So that's my plan for this year! I know it sounds simple but alterations on raglan and dolman sleeve tops confuse me. I have plenty of books to reference for that issue but until I actually do it - I know I won't understand.

I want to come up with necklines that I can just superimpose over the pattern. I'm starting at the basics and frequently RTW tops are too low. I don't care for that, after all - I don't have that much to show! LOL

Wish me luck! If I get these done maybe I'll work on pants!

Notes for Sewing One of Your First Garments

I've attempted to sew Pamela's Magic Pencil Skirt, Style Arc's Ann T Top and drafted a pattern from my favorite RTW pajamas. Guess which one fit without alterations?

That's right - the self drafted pattern.

The other two were works in progress or wadders. However you look at it, there are a few things I could have done to assure success. I thought others who are just beginning to sew for themselves might like to learn from my mistakes!

This is an on going process and I will have success eventually but I could have saved myself a lot of trouble if I had done a few things first.

  1. I should have done more in depth tissue fitting before sewing the skirt and tee. A quick once over and thinking, "oh, that looks close" isn't enough! :)
  2. Comparing them to RTW I have in my closet would have given me a base to work off of.  
  3. It would have also helped if I had sewn the skirt with a zig-zag instead of the stretch (lll) stitch. That is going to be a bugger to rip and this isn't the final altered pattern.
I found I needed a reference because it had been so long since I had fit or sewn a pattern. I couldn't remember the sequence for trialing a pattern. Instead, I just sat at the sewing machine and went at it! LOL To be honest, I just wanted to sew something but in retrospect, that may not have been the right method to my madness!
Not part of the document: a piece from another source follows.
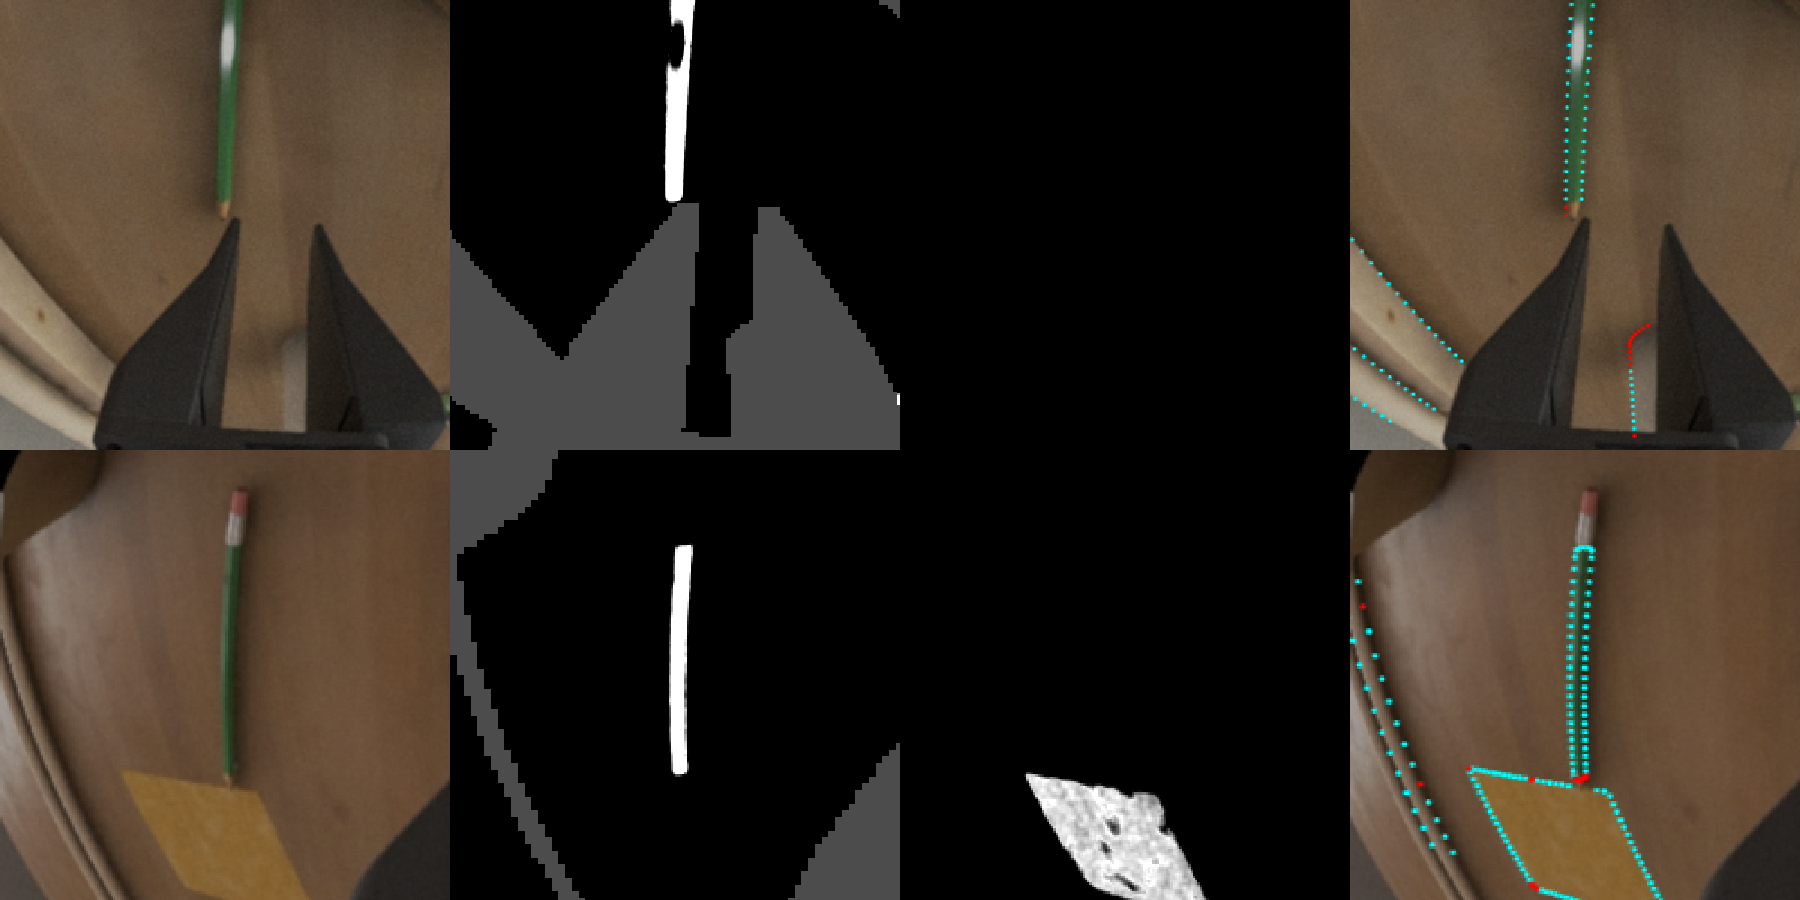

The Style Arc top is drafted beautifully. All seams went together smoothly and if you've ever sewn with the Big 4 - you know that's not always the case. I love the pattern but there isn't enough ease for my tastes. It's skin tight and I like my tee's to be loose.

I have Sandra Betzina's Fast Fit and I should have looked at it before beginning to sew. Unfortunately, I can't just begin where I left off fifteen years ago because I've forgotten so much!

Her suggestions:
  1. Take flat pattern measurements.
  2. Do closet comparisons.
  3. Analyze how my favorites measure up.
  4. Do a simplified fitting shell if using the Big 4. (Simplified is my term and idea - it's not necessary to do the whole shell for my needs. For a simple tee, it's enough to do the shoulders, neckline, bust, waist and hip.)
  5. Make a pretest - aka muslin.
I think that might cut down on my attempts to fit a pattern! Duh! 

Have a great day! 

Sunday, January 6, 2013

Love Eileen Fisher - What Patterns Would be Similar?

I love how stylish Eileen Fisher's clothes are and would love to project that image. Most of her tops skim the body but aren't huge. The skirts and pants have a slim silhouette - at least for this year. She chooses luscious fabrics in neutral colors. A simple wardrobe would be easy to put together and would be a good SWAP 2013 for Stitchers Guild!

Can I find patterns that would be similar? I'm not sure but I'm going to try.

Look at the first top on this page. It has a boat neck and simply skims the body. Not too much ease in this but just enough in my estimation. It's  difficult to tell if it has raglan sleeves but I'm interested in copying the basic shape - it doesn't matter to me if it's exactly alike. Would you think Loes Hinse boat neck top would fit the bill? What about M6571 from McCall's? I'm looking at the neckline. The ER shirt looks to be a boxy tee so the side seams on the M6571 would have to be straightened.

Eileen Fisher's Fold Over Maxi Skirt in Viscose Jersey could be made following the instructions at Morning by Morning Productions. The skirt is a very good approximation.

Her bat wing top can be copied with Cation Designs free download of her dolman sleeve pattern. I might use V8688 also. Did you notice there are three bat wing tops on Fisher's site? They look different but all have those sleeves. Even the cardigan at the bottom of the page has bat wing sleeves. Speaking of which....

Eileen Fisher's Washable Wool Crepe Oval Long Cardigan is beautiful. It has the sides cut quite high and close fitting sleeves. Most patterns have enormous sleeves so you might want to plan on cutting those down for a better fit. The back is nicely rounded at the bottom to give good cover to a ...well, a bottom! Simplicity 1945 offers a cardigan with dolman sleeves and it also has a good rep on Pattern Review. Though not like the Oval Long Cardigan, it is similar and could work as an overlayer. You might want to lay the pattern over the bat wing top above to make sure it will layer before you cut into your nice fabric.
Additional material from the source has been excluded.